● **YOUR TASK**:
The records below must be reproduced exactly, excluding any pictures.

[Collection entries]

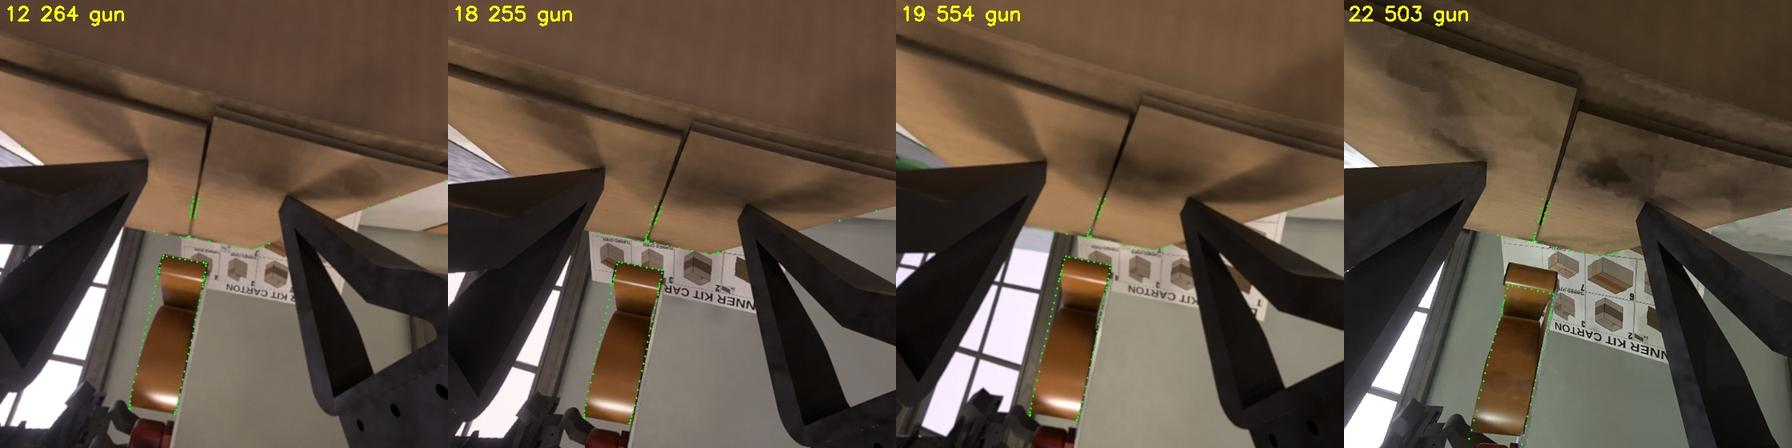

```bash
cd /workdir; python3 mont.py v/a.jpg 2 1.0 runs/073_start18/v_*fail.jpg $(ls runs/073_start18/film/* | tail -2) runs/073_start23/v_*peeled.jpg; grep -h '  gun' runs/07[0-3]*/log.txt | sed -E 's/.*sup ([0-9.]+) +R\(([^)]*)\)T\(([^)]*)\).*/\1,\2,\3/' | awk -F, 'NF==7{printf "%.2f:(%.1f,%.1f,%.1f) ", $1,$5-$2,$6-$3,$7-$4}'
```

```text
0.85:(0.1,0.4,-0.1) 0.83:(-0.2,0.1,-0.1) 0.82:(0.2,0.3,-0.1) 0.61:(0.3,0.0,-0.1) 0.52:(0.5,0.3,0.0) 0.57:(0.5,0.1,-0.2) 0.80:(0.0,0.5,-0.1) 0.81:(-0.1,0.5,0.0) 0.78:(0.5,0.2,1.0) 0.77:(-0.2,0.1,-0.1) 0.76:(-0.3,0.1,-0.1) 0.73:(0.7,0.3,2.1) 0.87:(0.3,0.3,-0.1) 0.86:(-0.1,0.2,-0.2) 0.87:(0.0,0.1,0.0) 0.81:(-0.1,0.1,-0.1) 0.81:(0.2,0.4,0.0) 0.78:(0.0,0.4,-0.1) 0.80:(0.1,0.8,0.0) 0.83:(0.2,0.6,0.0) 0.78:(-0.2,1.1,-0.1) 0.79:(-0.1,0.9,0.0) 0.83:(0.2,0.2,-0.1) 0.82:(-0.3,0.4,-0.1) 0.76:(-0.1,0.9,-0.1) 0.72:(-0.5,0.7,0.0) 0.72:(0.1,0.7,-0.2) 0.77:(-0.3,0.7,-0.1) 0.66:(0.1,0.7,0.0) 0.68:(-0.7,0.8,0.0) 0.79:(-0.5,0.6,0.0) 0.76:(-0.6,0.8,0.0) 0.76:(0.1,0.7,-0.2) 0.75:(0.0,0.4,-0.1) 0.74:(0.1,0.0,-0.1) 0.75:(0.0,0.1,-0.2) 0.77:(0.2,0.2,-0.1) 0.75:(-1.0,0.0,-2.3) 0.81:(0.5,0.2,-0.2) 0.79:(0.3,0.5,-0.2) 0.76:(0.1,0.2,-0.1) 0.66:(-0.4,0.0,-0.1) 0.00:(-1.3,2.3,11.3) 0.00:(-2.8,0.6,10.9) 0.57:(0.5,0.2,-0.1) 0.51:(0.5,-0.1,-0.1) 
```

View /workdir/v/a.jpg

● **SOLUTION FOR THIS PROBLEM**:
```bash
cd /workdir; python3 mont.py v/a.jpg 2 1.0 runs/073_start18/v_*fail.jpg $(ls runs/073_start18/film/* | tail -2) runs/073_start23/v_*peeled.jpg; grep -h '  gun' runs/07[0-3]*/log.txt | sed -E 's/.*sup ([0-9.]+) +R\(([^)]*)\)T\(([^)]*)\).*/\1,\2,\3/' | awk -F, 'NF==7{printf "%.2f:(%.1f,%.1f,%.1f) ", $1,$5-$2,$6-$3,$7-$4}'
```

```text
0.85:(0.1,0.4,-0.1) 0.83:(-0.2,0.1,-0.1) 0.82:(0.2,0.3,-0.1) 0.61:(0.3,0.0,-0.1) 0.52:(0.5,0.3,0.0) 0.57:(0.5,0.1,-0.2) 0.80:(0.0,0.5,-0.1) 0.81:(-0.1,0.5,0.0) 0.78:(0.5,0.2,1.0) 0.77:(-0.2,0.1,-0.1) 0.76:(-0.3,0.1,-0.1) 0.73:(0.7,0.3,2.1) 0.87:(0.3,0.3,-0.1) 0.86:(-0.1,0.2,-0.2) 0.87:(0.0,0.1,0.0) 0.81:(-0.1,0.1,-0.1) 0.81:(0.2,0.4,0.0) 0.78:(0.0,0.4,-0.1) 0.80:(0.1,0.8,0.0) 0.83:(0.2,0.6,0.0) 0.78:(-0.2,1.1,-0.1) 0.79:(-0.1,0.9,0.0) 0.83:(0.2,0.2,-0.1) 0.82:(-0.3,0.4,-0.1) 0.76:(-0.1,0.9,-0.1) 0.72:(-0.5,0.7,0.0) 0.72:(0.1,0.7,-0.2) 0.77:(-0.3,0.7,-0.1) 0.66:(0.1,0.7,0.0) 0.68:(-0.7,0.8,0.0) 0.79:(-0.5,0.6,0.0) 0.76:(-0.6,0.8,0.0) 0.76:(0.1,0.7,-0.2) 0.75:(0.0,0.4,-0.1) 0.74:(0.1,0.0,-0.1) 0.75:(0.0,0.1,-0.2) 0.77:(0.2,0.2,-0.1) 0.75:(-1.0,0.0,-2.3) 0.81:(0.5,0.2,-0.2) 0.79:(0.3,0.5,-0.2) 0.76:(0.1,0.2,-0.1) 0.66:(-0.4,0.0,-0.1) 0.00:(-1.3,2.3,11.3) 0.00:(-2.8,0.6,10.9) 0.57:(0.5,0.2,-0.1) 0.51:(0.5,-0.1,-0.1) 
```

View /workdir/v/a.jpg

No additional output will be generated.